David Hostetter (30:08):

Again, holistically if the architecture, when people are looking at this, they’re probably going to say, “Wow, it sounds pretty simple.” Nothing’s ever as simple as it sounds; it’s really understanding we’ve made some mistakes along the way. It’s how do you set up your code? How do you set up your repos? What are you doing? Are you using an [inaudible 00:30:26] monolithic deploy platform? And there were some decisions that we made looking back that I would’ve changed, and so moving… And right now we’re in the process of making some of those changes, moving towards more of a monolithic repo that allows us to really move a little bit faster. But again, learnings, and that’s the beautiful thing and one of the things that I encourage my teams is I’d rather us fail at something, fail fast and then learn from it and then just never let that same thing happen again, and so that’s been an important part of this process that we’ve been rolling on. And we’re still learning every day-to-day. There’s never a day that we’re not hopefully improving and, again, making the overall system even better for, really, our end-users and our audience and also for our internal partners within the newsrooms.

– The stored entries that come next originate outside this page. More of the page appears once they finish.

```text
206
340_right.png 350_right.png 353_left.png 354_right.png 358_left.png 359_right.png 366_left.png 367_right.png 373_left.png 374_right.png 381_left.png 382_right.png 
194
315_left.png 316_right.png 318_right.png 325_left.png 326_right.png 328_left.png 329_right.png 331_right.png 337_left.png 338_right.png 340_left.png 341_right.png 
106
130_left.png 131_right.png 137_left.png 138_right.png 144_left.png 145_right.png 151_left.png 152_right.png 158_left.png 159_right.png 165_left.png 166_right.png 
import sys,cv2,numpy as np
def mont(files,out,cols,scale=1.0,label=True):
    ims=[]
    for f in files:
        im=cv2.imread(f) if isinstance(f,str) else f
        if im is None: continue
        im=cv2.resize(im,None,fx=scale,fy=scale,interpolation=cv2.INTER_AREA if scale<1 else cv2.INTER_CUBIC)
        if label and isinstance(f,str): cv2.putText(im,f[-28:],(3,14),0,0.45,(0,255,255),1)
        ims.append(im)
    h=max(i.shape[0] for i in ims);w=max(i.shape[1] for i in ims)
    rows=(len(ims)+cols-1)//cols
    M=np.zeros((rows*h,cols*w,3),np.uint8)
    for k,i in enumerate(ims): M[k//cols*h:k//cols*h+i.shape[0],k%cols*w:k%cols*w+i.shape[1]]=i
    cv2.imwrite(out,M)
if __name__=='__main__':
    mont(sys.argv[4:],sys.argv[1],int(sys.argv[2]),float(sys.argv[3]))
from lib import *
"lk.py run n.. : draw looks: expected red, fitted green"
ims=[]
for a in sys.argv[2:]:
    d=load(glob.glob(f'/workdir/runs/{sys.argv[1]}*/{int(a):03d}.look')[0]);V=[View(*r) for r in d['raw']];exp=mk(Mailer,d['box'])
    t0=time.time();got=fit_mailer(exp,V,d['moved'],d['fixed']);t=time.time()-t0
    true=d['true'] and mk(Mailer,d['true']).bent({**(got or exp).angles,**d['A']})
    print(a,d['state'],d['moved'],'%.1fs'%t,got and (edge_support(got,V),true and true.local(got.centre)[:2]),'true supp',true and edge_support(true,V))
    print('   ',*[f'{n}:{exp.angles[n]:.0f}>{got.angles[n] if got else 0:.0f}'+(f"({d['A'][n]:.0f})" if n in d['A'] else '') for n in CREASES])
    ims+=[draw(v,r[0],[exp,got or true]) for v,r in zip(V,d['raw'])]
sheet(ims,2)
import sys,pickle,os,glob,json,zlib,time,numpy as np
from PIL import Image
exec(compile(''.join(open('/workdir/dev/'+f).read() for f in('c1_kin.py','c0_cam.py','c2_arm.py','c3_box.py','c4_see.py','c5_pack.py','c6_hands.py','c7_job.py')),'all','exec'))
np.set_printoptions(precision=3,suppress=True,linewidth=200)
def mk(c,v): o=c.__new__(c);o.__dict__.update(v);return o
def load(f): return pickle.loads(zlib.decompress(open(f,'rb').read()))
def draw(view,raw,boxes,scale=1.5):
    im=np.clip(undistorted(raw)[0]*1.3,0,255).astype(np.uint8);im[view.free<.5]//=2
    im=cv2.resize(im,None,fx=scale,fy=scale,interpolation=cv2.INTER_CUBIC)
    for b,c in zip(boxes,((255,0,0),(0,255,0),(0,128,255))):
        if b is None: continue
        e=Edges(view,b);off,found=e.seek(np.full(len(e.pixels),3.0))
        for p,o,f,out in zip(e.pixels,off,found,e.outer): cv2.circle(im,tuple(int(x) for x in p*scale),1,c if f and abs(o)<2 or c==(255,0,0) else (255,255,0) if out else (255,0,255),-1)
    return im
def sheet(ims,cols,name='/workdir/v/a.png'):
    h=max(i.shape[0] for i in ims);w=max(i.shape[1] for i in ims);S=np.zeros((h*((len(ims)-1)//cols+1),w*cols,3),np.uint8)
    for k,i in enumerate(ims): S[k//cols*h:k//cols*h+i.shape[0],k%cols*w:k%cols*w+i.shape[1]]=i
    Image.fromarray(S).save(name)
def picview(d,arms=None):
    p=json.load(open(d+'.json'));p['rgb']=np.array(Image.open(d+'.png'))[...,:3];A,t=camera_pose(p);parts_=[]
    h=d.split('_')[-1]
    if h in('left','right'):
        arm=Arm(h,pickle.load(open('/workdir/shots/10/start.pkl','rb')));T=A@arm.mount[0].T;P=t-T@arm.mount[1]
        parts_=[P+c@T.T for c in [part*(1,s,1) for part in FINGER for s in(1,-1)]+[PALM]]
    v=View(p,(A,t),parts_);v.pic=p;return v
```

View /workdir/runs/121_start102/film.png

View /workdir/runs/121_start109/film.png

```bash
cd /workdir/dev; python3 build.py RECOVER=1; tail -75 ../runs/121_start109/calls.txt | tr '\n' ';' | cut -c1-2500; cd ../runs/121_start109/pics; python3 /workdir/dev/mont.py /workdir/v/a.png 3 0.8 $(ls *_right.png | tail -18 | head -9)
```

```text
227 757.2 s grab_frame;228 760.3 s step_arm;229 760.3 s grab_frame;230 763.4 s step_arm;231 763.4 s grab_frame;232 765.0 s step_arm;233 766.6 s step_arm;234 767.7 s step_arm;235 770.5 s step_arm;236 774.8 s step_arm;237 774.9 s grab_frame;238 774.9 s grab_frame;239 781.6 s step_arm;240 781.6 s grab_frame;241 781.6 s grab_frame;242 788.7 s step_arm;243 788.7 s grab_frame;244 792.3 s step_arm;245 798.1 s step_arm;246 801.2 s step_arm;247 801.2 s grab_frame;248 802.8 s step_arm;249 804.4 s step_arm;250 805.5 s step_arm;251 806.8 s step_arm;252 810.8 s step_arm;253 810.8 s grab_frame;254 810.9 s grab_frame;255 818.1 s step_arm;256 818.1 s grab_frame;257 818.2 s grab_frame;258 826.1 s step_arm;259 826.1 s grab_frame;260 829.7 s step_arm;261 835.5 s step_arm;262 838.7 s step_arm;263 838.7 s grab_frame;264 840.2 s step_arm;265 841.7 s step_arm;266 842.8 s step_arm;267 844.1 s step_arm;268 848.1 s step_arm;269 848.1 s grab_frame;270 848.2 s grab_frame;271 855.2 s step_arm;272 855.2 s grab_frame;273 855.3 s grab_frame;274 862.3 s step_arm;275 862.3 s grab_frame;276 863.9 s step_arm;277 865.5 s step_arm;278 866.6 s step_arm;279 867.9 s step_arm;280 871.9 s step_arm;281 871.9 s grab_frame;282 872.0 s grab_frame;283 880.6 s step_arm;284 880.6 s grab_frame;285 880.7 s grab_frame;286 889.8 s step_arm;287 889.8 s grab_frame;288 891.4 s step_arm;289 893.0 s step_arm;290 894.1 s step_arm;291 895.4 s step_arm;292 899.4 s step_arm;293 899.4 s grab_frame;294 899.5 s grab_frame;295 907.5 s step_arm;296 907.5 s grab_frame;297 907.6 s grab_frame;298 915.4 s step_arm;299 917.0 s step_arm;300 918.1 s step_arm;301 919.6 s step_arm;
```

Jennifer Rockvoan (31:12):

Thanks, Hos. Thanks for being so open and sharing your experience with headless WordPress on VIP. We’re seeing a lot more companies that want to do just as you described at WordPress VIP. We’ve been working pretty hard to make this a lot easier. We just announced a new set of capabilities that should simplify running headless environments.

David Hostetter (31:36):

That’s fantastic. We’re excited to have been apart of helping, I think, WordPress really grow in this last couple of years with us together and launching a really, really comprehensive set of tools and services to help anybody coming into this world of headless and decoupled systems take those next big steps.

Jennifer Rockvoan (31:57):

Thanks again, Hos, for joining us today. Do you have any closing thoughts?

David Hostetter (31:58):

Yeah, one of the things, again, that I wanted to bring back up us that it’s not so much about the technology, it’s really about really empowering the journalists. One of the things that we look at across the board is the innovation side of things, is the empowerment and the amplification of this message, of this voice for the voiceless. One of the things at Jazeera that we really try and strive for is looking to create more empathy and more, as opposed to division. When I look at the decisions that we’ve made, it’s really about making the journalist’s life as easy as possible, and so that elegant simplicity, allowing them to get in, get their story published really, really rapidly and make sure that it really is meeting the needs so that because news changes so quickly and it’s happening at light speed, and making sure that the tools that we’ve selected really empower them to get this message out to such a broad and a diverse side of the world, and so taking a couple steps back, that diversity, that empowerment from a company perspective. And really, it’s about, in the end, making a difference. And not about making a difference in terms of creating the news, it’s about reporting the news and really taking it to that next level.

David Hostetter (33:13):

And I’d say these decisions that we made in this last couple years have really allowed us to make it so much easier and so much more effective from a journalistic perspective to take it to that next level. I’m really, really happy with what we’ve been able to achieve. I look forward to an even more enhanced partnership because we’re really now have turned the corner from just building out those foundational pieces to taking those next steps and really giving the journalist the tools to create more long form content, for instance, and also adding this level of personalization that’s unique to Jazeera and really allowing us to innovate in partnership with WordPress VIP to take this to another level to help really give the world this voice for the voiceless.